J’ai mis un peu de temps à comprendre le continent que c’est, Au-dessous du volcan. Parce que, comme dit Lowry, c’est d’abord un grand roman d’ivrogne. Jamais lu un texte qui allait aussi loin, aussi précisément dans la sensation alcoolique. C’est le texte qui est ivre – et Lowry, lui, à cette époque, ne l’était plus. Et puis on comprend à mesure qu’on ne comprend plus très bien le texte – quel lieu et que font-ils nos soulards célestes ? – l’immense et vertigineux jeu de symboles, de répétition de thèmes et de motifs qui justifie la perte de sens par l’accès à d’autres, comme autant de flèches et d’ouvertures vers nos propres scandales. Dans l’avant-propos, Nadeau écrit que le moindre arbre a été placé là à dessein afin qu’il réponde à une autre figure placée cent pages plus loin. Et puis la mexicanité – pour moi quasi la guatémaltéquité – tant son Mexique de chaleur et d’ombre, de cantinas et de pelados, hante aussi mon imaginaire présent. L’idée même du volcan qui nous toise et nous dirige – pour lui le Popocatepetl, pour moi le Fuego – c’est Lowry qui me l’a piquée.
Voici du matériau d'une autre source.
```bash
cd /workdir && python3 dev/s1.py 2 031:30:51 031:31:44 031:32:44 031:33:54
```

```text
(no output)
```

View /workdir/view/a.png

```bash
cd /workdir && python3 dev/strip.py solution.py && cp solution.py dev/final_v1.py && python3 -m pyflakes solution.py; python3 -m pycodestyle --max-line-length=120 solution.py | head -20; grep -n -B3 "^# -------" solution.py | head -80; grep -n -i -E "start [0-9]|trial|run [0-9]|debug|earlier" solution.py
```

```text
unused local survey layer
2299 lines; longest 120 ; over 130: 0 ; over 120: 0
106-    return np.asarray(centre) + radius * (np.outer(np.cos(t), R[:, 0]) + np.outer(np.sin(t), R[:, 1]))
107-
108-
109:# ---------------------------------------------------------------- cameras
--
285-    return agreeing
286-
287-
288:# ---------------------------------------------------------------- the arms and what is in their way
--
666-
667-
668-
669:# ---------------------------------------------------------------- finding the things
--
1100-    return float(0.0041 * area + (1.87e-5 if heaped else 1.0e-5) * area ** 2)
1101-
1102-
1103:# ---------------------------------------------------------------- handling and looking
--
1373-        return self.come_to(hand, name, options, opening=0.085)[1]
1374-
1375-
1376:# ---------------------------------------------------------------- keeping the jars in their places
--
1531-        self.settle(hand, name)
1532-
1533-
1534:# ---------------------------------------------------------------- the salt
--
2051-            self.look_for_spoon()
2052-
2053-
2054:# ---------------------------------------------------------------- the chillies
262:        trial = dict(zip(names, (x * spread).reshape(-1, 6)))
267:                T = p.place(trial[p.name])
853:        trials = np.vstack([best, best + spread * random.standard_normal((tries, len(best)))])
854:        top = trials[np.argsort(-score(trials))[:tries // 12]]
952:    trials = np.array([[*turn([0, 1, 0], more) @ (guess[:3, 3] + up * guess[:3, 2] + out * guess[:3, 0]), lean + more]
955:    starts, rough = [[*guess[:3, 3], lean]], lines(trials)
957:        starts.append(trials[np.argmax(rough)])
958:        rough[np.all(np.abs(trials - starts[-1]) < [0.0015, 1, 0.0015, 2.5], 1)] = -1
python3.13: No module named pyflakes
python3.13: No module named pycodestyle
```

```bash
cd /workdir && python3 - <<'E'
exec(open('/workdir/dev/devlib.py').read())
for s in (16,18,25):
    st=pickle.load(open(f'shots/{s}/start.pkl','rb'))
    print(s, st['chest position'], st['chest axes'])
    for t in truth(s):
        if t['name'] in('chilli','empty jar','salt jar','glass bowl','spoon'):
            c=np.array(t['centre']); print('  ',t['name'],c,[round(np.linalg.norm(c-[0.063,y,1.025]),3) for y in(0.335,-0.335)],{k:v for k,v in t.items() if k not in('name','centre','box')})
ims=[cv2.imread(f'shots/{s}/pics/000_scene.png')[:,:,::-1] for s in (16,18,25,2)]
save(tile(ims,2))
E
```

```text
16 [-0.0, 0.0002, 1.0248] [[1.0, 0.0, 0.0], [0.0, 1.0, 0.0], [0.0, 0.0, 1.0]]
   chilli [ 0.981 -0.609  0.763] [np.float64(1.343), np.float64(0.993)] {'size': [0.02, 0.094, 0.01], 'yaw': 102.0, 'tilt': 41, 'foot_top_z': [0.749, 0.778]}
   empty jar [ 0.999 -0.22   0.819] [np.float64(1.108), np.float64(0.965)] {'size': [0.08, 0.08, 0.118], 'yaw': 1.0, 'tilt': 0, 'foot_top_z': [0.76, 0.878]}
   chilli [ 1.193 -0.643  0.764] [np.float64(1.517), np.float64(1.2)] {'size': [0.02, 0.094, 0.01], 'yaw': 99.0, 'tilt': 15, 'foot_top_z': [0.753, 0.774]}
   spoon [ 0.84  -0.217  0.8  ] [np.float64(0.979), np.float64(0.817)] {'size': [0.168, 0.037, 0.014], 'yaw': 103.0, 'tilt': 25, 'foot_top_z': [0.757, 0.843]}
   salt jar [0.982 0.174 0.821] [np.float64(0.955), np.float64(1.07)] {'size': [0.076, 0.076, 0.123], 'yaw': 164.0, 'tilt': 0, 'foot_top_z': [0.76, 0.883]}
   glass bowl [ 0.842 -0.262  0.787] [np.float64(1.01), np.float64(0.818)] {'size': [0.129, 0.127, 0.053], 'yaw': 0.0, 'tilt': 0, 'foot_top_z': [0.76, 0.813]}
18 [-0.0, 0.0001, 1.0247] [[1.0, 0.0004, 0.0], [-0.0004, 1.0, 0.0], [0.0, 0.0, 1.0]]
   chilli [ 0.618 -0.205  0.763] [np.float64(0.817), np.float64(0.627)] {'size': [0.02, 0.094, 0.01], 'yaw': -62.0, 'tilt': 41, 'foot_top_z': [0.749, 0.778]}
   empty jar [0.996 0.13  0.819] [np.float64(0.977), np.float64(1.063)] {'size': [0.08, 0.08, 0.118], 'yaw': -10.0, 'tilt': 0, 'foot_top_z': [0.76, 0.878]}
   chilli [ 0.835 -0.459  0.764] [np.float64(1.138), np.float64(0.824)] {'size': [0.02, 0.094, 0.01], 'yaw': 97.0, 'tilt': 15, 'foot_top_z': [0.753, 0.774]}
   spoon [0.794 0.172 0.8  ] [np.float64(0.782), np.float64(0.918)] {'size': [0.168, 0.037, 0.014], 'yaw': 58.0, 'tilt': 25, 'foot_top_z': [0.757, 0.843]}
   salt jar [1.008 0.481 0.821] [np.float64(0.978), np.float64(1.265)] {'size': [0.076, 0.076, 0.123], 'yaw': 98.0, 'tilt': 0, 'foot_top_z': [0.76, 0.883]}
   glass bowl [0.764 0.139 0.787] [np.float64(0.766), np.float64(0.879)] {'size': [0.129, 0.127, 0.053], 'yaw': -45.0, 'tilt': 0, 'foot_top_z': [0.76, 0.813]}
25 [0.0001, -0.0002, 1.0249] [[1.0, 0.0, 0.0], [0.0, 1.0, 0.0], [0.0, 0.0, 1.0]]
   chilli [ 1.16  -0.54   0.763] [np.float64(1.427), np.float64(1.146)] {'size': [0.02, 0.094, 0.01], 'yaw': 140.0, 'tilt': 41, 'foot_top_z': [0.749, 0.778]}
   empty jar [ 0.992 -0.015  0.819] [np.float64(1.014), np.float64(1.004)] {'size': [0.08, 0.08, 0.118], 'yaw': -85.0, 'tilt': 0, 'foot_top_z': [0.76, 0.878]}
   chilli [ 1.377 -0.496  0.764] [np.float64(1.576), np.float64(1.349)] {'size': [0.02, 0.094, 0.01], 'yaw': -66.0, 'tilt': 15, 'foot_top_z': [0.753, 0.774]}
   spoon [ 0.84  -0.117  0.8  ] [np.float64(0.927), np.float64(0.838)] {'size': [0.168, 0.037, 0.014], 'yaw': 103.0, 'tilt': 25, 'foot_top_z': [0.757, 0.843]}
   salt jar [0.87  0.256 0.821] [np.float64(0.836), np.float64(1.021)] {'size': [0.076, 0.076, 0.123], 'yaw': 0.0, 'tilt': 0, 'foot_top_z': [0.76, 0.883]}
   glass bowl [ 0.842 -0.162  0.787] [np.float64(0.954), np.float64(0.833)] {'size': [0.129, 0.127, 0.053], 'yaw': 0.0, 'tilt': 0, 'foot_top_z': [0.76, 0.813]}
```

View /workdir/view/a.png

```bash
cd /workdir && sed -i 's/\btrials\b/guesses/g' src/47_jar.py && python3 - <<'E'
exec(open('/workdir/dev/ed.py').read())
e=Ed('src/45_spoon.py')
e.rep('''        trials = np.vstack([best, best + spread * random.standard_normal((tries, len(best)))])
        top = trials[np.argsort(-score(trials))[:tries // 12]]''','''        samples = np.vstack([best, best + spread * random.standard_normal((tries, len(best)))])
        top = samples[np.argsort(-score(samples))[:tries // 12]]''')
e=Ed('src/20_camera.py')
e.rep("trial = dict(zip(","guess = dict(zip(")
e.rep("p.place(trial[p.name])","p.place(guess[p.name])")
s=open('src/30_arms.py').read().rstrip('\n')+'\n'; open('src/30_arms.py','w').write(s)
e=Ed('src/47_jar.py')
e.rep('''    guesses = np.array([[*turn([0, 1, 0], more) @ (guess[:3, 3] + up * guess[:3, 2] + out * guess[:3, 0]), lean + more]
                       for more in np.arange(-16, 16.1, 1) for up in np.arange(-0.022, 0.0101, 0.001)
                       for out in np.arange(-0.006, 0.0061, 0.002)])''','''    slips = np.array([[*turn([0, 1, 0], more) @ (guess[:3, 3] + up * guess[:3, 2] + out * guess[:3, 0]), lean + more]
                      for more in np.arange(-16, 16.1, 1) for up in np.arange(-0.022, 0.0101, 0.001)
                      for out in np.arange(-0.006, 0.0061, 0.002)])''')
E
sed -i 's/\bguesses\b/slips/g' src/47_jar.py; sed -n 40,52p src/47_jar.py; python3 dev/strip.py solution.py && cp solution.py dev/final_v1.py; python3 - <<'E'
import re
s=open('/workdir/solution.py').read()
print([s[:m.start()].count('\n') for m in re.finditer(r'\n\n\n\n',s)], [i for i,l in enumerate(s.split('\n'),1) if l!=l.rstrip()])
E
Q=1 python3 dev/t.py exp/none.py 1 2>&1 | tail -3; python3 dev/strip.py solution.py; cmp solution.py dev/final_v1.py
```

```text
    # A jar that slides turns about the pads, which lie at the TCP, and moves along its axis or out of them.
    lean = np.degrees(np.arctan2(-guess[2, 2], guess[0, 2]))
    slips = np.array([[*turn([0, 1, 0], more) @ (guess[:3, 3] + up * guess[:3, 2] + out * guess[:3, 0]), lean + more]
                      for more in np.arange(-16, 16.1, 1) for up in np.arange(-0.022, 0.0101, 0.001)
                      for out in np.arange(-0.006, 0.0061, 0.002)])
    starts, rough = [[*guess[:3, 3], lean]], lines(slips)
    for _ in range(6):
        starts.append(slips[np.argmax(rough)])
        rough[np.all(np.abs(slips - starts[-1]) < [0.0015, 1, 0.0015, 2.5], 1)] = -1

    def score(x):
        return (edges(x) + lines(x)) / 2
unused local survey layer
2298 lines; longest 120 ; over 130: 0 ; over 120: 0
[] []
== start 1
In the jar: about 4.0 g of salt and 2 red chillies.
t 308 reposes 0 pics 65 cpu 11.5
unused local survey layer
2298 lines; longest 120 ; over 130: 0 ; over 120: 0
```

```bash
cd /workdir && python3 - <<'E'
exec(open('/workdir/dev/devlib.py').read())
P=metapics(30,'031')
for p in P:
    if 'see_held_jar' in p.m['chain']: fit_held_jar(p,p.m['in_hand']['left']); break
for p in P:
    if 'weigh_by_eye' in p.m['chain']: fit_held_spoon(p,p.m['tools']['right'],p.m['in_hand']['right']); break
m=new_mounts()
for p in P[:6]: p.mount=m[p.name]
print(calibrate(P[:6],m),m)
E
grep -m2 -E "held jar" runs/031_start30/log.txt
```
Dans un gros mois, quand je serai en France, j’achèterai la traduction Darras et relirai tout d’une traite pour comprendre encore mieux la localisation de chaque arbre et que pasó con los amantes.

De retour de deux jours al Lago, San Pedro la Laguna, et – avec H. et Y. sa copine de circonstance –, cuite céleste, vraiment céleste. Vers la fin, trois-quatre heures, sous l’œil bienveillant de l’Atitlán et du Tolimán, avons échoué dans un bar sur la plage, louche, avec des gars d’ici sévères et désœuvrés. La tequila qu’ils servaient n’était pas de la tequila, mais plutôt un genre d’alcool à brûler, ou bien frelaté, et à chaque fois que nous en buvions un shot, nous le vomissions instantanément comme des machines. On a pris quatre ou cinq de ces trucs-là, recouvrant le sable de gerbe, avant de nous faire chasser du bar et de frôler la baston. Por cierto van a pagar !, et nous titubants, à moitié empoisonnés, en français, – allez bien vous faire foutre ! Ensuite bain de minuit dans les eaux du lac – on ne voyait plus les volcans. Et je me souviens encore qu’en rentrant, j’ai pris H. et Y. par les épaules et j’ai soufflé – c’était vrai, mais tellement vrai : estoy muy feliz con ustedes.

Y. est mystérieuse, naïve et déchirante. Femme enfant, vingt et un ans, vivant à la campagne, non loin de la Capitale. C’était sa première cuite, son premier voyage avec un novio, et on sentait bien que tout ça la dépassait largement : comment elle trahissait avec nous son éducation traditionnelle ; comment elle devait bien sentir que sa relation avec H. serait courte et sans lendemain, car il y a, littéralement, un océan mental qui les sépare et qu’elle ne pourra jamais franchir. Et pourtant elle s’accroche, avec ses toutes petites mains, à cet espoir sans doute que nous représentons pour elle ; et souvent elle se tait d’un silence d’enfant, et au bar elle se met à dessiner sur une serviette en papier pendant qu’on picole – une femme ça se tait, je suppose, quand les messieurs discutent. J’espère qu’elle n’abandonnera pas, quand bien même nous ne serions pas à la hauteur (nous ne le serons pas), et qu’avec ses toutes petites mains elle continuera de s’accrocher. Estoy muy feliz con ustedes.